Вдруг кто-то положил мне руку на голову, тревожно нагнулся ко мне. Я поднял голову. Это была мать.
-- Милый мой, хороший мой, что с тобой? Скажи мне.
-- Все... бросили... не могу... больше...-- сказал я прерывающимся голосом и, уткнувшись в ее колени, зарыдал.
-- Что у тебя с рукой? Боже мой, чем это ты?
-- Я сжег... ее... взял палку и... приложил...
-- Разве так можно шалить!
-- Господи,-- шалости!., человек, может быть... погибает, а вы... у вас -- только одно,-- едва выговорил я.
Она поспешно промыла рану, приложила какую-то примочку и уложила меня в постель. Я видел, что остался непонятым, но меня уже удовлетворял ее испуг и ее участие, я лежал, видел склонившееся надо мной милое, родное лицо и вместе с утихающей болью чувствовал в своем сердце горячую волну любви к этому единственному пожалевшему меня человеку.
-- Милая, милая мама,-- прошептал я и закрыл глаза.
XXXIV
Скоро уже и ехать. Скоро я оставлю наш милый дом, где было столько хорошего и в последний год столько тяжелого для меня.
Часто я думаю и не могу понять, как могло случиться, что я, еще не знавший греха и бывший, вероятно, святым, теперь стал единственным из всего дома грешником и несчастным человеком? Я хорошо помню, что до приезда братьев у меня не было грехов. Все было так хорошо, душа была чиста и спокойна, с Катей мы жили мирно и вместе радовались всему, всему.

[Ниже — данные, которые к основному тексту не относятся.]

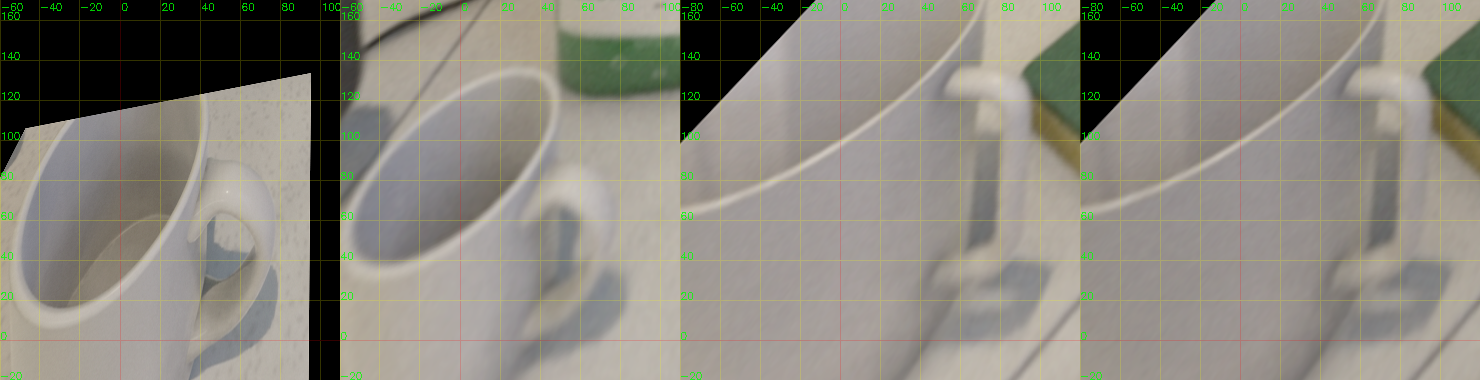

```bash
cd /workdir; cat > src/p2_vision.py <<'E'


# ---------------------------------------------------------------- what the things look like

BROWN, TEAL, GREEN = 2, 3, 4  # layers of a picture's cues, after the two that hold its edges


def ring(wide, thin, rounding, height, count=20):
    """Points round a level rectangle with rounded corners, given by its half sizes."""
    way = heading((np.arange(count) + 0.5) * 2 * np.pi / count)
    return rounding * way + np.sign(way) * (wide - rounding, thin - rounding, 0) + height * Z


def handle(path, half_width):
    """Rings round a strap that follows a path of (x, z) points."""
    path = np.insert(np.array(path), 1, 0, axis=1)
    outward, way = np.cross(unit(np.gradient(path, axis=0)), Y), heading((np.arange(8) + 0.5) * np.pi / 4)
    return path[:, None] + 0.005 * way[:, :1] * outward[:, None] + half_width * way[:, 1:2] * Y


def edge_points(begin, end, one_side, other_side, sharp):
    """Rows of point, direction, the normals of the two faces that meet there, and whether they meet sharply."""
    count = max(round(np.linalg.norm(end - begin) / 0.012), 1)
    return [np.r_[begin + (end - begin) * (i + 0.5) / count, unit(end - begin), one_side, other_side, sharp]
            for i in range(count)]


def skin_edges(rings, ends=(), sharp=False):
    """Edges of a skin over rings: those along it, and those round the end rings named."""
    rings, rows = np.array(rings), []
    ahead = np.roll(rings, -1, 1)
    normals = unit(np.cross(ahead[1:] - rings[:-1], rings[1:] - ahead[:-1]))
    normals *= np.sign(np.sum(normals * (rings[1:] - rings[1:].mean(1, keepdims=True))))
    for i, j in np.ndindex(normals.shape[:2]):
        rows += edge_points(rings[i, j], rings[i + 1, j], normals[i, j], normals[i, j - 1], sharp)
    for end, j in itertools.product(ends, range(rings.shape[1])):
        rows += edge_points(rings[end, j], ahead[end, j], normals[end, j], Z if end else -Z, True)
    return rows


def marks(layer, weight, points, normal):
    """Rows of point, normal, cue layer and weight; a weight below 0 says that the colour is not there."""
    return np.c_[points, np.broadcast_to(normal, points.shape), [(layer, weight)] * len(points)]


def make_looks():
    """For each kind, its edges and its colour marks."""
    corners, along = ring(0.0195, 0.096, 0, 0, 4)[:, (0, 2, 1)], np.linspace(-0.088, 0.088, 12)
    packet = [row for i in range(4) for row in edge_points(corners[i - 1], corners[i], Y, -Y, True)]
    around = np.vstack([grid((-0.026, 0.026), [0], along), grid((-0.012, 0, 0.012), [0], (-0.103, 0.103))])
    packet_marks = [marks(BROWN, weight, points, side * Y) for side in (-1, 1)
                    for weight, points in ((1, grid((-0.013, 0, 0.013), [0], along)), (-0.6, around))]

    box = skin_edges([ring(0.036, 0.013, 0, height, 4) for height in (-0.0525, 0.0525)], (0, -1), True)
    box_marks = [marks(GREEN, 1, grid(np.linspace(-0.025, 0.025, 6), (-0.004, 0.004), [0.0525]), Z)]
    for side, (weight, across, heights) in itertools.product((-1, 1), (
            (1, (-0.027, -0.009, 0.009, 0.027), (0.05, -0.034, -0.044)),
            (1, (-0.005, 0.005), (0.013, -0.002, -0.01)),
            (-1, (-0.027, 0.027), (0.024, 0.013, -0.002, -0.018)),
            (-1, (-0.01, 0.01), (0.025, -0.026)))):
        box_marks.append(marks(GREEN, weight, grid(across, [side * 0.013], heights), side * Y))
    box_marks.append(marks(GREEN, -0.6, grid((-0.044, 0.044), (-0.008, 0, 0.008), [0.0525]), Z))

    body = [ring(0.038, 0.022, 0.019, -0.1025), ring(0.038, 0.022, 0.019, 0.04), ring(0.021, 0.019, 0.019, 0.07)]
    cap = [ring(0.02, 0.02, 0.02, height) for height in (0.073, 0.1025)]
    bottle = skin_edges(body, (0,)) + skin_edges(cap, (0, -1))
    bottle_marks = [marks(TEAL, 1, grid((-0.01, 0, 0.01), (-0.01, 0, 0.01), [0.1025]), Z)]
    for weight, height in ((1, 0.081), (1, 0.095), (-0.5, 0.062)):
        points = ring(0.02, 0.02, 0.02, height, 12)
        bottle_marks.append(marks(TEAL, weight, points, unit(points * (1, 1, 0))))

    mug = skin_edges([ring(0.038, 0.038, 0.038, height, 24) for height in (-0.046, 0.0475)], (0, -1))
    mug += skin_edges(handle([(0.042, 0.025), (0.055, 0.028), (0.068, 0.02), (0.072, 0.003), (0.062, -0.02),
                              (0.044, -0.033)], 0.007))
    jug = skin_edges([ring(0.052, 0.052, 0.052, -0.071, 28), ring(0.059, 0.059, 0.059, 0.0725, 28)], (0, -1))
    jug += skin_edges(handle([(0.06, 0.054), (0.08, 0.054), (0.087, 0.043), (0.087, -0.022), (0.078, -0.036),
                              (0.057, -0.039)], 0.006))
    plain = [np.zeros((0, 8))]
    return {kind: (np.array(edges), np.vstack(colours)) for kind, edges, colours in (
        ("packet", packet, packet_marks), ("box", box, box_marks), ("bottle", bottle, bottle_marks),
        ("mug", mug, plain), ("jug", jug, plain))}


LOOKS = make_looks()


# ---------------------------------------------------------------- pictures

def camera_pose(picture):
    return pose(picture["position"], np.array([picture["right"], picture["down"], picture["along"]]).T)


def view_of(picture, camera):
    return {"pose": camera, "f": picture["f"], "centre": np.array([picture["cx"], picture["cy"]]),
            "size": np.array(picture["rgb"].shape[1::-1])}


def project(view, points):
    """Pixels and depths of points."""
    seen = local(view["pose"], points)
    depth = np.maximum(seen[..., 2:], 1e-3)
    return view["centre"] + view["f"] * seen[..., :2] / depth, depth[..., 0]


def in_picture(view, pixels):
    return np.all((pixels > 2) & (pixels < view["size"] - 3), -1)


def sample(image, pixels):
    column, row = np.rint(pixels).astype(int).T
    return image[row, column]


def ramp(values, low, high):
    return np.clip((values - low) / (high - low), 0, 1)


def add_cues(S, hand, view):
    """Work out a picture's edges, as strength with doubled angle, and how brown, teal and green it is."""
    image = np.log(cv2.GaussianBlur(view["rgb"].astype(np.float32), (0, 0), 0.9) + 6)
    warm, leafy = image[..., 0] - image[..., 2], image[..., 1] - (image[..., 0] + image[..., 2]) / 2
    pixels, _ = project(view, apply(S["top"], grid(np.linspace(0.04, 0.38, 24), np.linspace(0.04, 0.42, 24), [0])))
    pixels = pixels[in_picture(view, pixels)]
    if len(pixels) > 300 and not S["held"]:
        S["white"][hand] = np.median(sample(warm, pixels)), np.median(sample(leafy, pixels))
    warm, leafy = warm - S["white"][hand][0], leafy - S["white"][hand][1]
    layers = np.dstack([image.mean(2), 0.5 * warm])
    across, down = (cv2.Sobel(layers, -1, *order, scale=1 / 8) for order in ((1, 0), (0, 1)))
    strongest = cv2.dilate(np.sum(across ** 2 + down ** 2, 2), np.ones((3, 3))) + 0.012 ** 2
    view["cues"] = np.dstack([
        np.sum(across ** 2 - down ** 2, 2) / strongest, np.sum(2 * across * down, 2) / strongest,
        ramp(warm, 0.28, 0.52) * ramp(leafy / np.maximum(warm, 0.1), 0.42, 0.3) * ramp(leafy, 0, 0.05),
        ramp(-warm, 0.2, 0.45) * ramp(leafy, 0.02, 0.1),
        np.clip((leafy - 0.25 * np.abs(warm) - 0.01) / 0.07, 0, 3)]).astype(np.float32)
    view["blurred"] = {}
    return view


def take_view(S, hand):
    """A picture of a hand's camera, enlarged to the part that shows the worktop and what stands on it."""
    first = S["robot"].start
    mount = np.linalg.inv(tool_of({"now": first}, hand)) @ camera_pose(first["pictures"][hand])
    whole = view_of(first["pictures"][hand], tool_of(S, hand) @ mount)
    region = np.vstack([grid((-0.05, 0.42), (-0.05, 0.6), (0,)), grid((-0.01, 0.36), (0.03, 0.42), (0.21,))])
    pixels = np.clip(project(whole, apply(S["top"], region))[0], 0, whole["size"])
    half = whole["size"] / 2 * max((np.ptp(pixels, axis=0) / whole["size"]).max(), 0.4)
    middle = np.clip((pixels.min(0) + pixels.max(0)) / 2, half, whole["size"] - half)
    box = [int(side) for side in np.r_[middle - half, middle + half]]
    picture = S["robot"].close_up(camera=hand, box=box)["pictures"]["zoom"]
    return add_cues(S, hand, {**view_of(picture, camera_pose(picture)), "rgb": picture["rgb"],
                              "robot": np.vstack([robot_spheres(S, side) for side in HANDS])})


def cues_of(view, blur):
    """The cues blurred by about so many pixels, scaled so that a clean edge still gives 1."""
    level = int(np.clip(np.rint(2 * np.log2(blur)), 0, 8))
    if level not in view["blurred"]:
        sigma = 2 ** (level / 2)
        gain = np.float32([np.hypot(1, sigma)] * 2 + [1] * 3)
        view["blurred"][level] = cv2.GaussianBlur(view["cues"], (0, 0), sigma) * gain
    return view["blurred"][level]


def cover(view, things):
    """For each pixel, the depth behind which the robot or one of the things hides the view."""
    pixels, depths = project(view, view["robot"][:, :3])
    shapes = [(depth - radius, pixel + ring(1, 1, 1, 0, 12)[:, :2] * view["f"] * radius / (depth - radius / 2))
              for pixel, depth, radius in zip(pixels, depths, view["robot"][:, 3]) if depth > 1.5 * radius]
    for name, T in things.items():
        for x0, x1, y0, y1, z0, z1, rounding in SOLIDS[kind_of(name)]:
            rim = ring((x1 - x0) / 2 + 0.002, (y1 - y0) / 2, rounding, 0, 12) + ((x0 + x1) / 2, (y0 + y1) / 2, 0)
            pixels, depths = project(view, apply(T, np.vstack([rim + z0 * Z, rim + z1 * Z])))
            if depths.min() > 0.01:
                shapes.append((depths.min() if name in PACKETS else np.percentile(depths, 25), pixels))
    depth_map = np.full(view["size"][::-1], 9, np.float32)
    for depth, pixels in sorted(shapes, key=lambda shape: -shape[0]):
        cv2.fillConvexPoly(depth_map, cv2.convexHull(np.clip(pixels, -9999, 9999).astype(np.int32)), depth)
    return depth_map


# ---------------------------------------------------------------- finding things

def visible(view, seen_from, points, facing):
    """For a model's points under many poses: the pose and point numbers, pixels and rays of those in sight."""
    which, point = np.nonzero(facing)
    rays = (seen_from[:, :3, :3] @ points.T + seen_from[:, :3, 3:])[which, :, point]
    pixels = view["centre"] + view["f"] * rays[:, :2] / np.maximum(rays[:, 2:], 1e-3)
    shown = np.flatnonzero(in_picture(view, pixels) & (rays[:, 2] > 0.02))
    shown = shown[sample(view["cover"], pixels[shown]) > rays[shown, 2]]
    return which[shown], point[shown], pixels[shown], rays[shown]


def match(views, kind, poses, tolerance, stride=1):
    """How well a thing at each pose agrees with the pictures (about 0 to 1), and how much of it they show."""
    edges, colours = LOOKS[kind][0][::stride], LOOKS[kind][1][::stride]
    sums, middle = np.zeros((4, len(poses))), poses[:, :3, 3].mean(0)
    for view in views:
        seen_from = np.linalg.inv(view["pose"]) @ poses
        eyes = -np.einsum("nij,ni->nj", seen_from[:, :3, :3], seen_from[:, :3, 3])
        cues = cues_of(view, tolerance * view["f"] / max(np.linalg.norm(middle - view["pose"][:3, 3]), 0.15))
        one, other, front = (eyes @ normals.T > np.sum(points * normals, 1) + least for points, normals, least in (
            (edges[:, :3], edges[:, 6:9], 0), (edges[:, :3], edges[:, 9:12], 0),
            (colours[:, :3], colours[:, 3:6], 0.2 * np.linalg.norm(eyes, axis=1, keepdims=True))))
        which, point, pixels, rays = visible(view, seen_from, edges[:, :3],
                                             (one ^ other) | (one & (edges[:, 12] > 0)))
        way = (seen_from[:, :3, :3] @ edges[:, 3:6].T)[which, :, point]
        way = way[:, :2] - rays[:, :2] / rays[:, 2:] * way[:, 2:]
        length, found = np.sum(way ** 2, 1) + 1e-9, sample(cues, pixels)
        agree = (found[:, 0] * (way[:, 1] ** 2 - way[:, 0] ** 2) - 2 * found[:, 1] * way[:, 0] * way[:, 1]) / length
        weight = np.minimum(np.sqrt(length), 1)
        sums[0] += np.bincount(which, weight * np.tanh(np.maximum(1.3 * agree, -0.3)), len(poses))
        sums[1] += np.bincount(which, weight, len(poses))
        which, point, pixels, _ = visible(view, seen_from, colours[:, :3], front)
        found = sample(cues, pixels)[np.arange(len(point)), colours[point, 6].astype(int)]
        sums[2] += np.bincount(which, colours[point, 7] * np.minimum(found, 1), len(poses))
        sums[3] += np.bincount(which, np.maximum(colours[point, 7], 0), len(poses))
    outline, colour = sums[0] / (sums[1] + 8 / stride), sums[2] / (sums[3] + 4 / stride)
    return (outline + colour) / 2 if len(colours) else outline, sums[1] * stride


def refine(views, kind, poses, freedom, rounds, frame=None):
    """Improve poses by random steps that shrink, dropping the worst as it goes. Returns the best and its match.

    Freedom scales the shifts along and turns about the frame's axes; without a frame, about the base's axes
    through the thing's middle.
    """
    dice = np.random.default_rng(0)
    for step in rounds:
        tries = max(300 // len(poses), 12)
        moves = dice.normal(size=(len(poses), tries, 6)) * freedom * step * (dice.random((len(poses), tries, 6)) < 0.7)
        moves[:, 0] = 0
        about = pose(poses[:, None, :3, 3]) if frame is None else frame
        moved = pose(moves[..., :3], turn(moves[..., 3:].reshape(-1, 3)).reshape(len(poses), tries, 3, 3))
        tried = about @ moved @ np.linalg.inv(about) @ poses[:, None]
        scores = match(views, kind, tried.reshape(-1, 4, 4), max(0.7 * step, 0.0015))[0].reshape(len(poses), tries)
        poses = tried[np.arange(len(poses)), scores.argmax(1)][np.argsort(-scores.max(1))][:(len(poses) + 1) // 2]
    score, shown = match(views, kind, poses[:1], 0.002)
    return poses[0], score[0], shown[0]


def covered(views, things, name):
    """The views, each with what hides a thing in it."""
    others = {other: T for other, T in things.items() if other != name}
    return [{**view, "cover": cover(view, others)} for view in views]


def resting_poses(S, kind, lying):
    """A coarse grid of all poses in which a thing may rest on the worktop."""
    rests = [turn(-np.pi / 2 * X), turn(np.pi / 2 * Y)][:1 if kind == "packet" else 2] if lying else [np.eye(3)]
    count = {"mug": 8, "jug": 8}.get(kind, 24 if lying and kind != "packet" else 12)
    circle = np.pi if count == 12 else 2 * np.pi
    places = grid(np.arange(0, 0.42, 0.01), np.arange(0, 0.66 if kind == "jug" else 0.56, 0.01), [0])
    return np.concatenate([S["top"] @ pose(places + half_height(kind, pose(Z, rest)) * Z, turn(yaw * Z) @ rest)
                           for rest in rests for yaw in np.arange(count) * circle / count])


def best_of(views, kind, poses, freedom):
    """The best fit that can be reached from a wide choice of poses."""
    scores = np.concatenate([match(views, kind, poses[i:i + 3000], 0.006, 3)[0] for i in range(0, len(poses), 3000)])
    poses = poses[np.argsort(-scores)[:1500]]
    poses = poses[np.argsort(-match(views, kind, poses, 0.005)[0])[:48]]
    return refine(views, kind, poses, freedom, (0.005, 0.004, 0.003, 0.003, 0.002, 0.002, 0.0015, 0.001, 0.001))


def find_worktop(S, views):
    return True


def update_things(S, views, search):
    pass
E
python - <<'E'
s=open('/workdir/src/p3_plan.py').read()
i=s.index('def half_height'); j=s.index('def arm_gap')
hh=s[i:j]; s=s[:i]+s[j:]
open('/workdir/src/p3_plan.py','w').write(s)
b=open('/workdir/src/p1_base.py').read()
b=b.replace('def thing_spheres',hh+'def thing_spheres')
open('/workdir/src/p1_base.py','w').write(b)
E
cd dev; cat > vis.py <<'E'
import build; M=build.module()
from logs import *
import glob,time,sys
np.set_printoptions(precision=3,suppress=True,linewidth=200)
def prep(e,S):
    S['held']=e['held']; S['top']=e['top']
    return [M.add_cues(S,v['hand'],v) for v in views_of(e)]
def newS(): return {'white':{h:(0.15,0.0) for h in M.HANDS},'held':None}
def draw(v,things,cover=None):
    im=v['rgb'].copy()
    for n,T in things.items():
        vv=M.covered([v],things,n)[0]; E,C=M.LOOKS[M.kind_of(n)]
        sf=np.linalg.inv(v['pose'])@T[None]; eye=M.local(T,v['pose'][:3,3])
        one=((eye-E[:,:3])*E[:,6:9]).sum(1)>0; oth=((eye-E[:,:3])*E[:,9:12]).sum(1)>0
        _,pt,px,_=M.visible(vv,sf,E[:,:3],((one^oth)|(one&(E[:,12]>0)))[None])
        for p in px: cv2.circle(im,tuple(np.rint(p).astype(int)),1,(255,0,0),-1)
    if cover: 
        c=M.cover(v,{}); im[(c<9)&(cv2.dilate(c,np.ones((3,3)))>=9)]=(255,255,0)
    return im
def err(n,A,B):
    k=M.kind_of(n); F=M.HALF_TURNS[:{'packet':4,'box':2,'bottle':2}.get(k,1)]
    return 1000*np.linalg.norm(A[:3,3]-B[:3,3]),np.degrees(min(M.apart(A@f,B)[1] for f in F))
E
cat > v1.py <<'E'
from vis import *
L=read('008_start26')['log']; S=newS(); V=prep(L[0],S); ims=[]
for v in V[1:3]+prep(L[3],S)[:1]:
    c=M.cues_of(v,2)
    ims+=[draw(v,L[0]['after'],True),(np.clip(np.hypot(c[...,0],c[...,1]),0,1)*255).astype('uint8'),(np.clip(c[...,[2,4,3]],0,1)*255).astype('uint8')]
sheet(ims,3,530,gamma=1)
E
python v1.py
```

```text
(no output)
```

Как случилось то, что в мою жизнь вошло то, чего я прежде не знал, и сделало мое существование невозможным? Могло этого не случиться, или это -- неизбежное следствие того, что я стал большим. И как будет теперь дальше, как мне справляться со всем этим?
Часто я, сидя где-нибудь на яблоне или в дождливую погоду за буфетом, думаю об этом и не могу прийти ни к какому заключению.
Неужели все большие знают все, что я узнал за это лето, и если знают, то как они делают, что остаются такими спокойными и не чувствующими за собой никакой вины?
Что же я, чем дальше буду жить, тем больше буду узнавать всего этого? А это, несомненно, так. Если уж я за одно лето ухитрился так набраться, то что же будет года через три. Тогда жить будет невозможно.
В такие минуты я предпочел бы лучше навсегда остаться маленьким. Чем я, в самом деле, могу заменить все прежнее -- радостное, удивительное,-- все эти зимние вечера с темными комнатами, летние утра с синей дымкой тумана, первый летний дождь и аромат мокрой травы после него?
Ведь я заметил, что, чем больше грешишь и у_з_н_а_е_ш_ь, тем меньше радуешься, а чем больше вырастаешь, тем больше грешишь и узнаешь. Как же тут быть?